In June, Lehto's research got a boost when she was awarded a National Science Foundation Doctoral Dissertation Improvement Grant, making her the first student in DU's Department of Biological Sciences to receive the award. She'll now be able to take her three-spined stickleback fish research to the next level, looking at epigenetics – modifications to DNA that are independent of changes in genetic code and that may influence gene expression.

Evolutionary biologists love to study stickleback as the fish, which are found widely across the northern hemisphere, serve a model organism for shedding light on the genetic changes involved in adapting to new environments. Researchers have documented the details of sticklebacks' elaborate breeding behavior and have even sequenced their genome.

Lehto, who works in Professor Robin Tinghitella's lab, is looking at how exposure of stickleback parents to predators affects the mating decisions of female offspring who've never encountered predators themselves.

Whitley Lehto
"Work like this can give us some insight into the future of populations in the face of human-caused environmental change.” Whitley Lehto Department of Biological Sciences

"The research is unique in that no other study has integrated the independent contributions of both mothers’ and fathers’ own experiences on offspring characteristics, and none have looked at offspring mate choice," Lehto says.

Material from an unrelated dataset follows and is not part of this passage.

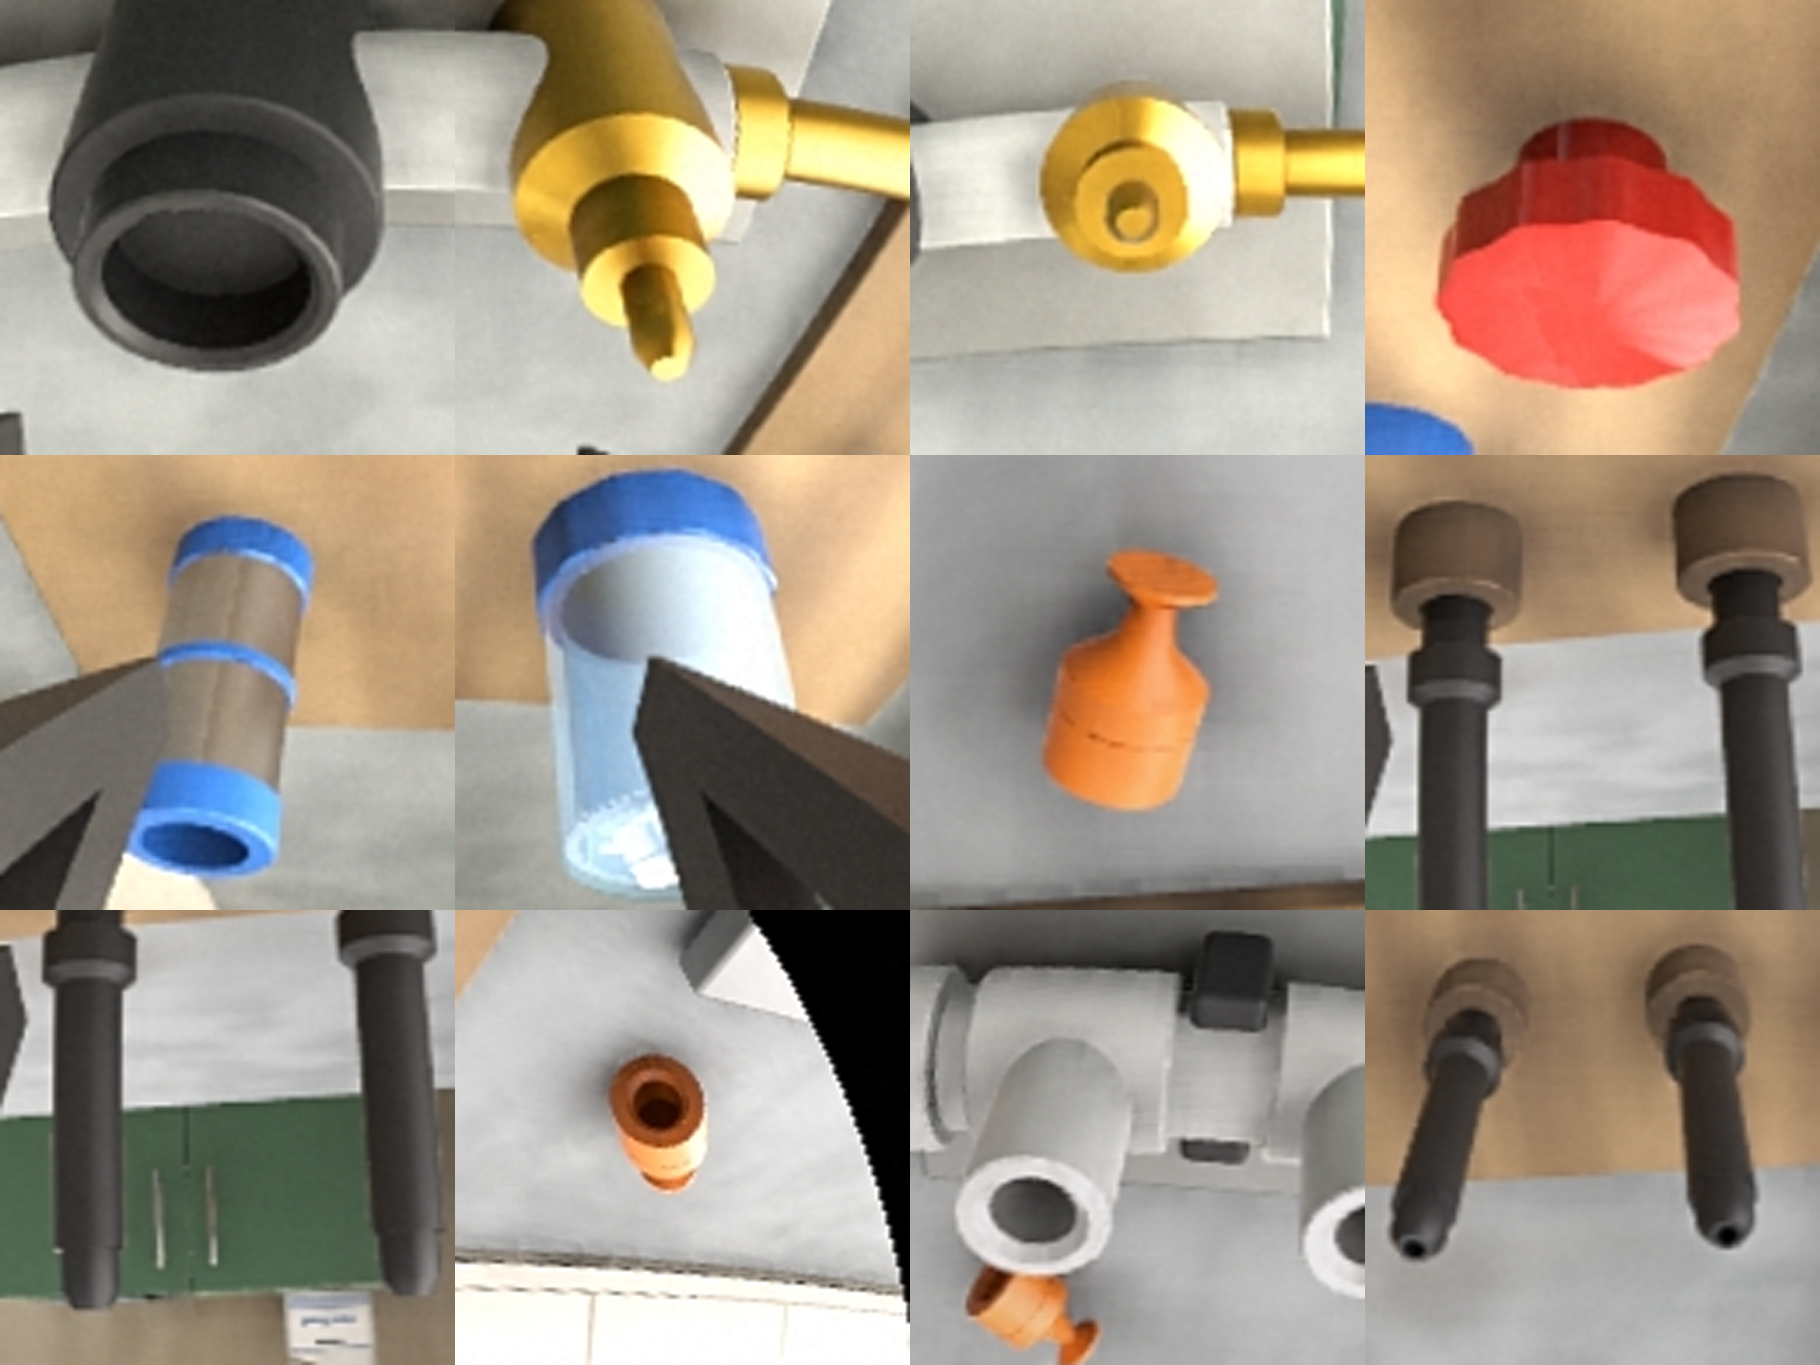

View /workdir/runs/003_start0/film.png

Stickleback have a well-characterized breeding system. Males build nests and attract females to those nests with a courtship dance and bright red coloration on their throats. Females lay eggs, after which the males guard the nests and care for the young.

To carry out her experiment, Lehto exposes males and females to a predator simulation during the breeding process, while also breeding control groups not exposed to a predator simulation

Females who are exposed to predators become less likely to actively pursue males for courtship, she's found, while males exposed to predators spend less time guarding their nests.

The fact that parents modify their behavior in the presence of predators may influence the mate choices of their offspring, according to Lehto. Her preliminary data show that female offspring of fathers exposed to predators avoid males with brighter red throats – a quality that might attract unwanted attention from predators.

The next step in her research is to look at epigenetics – specifically, how environmental stressors on parent fish, such as exposure to predators, could change their offspring’s gene expression on a molecular level and mate choice on a behavioral level. In short, the life experiences of the parent fish, in addition to their genetics, could shape their offspring’s mating behavior.

"Work like this can give us some insight into the future of populations in the face of human-caused environmental change,” Lehto says. “When the environment changes rapidly, sometimes adaptation from evolution cannot keep pace, but epigenetic changes are a way that populations can respond positively without changes to their DNA.”

Lehto was first introduced to stickleback research while working as a research assistant at Michigan State University as an undergrad. "There are certain topics that you hear about in courses and cling to, and when you gain some experience in research, it’s hard not to be curious and start asking your own questions," she says. "This is a fun study because nobody has ever done it."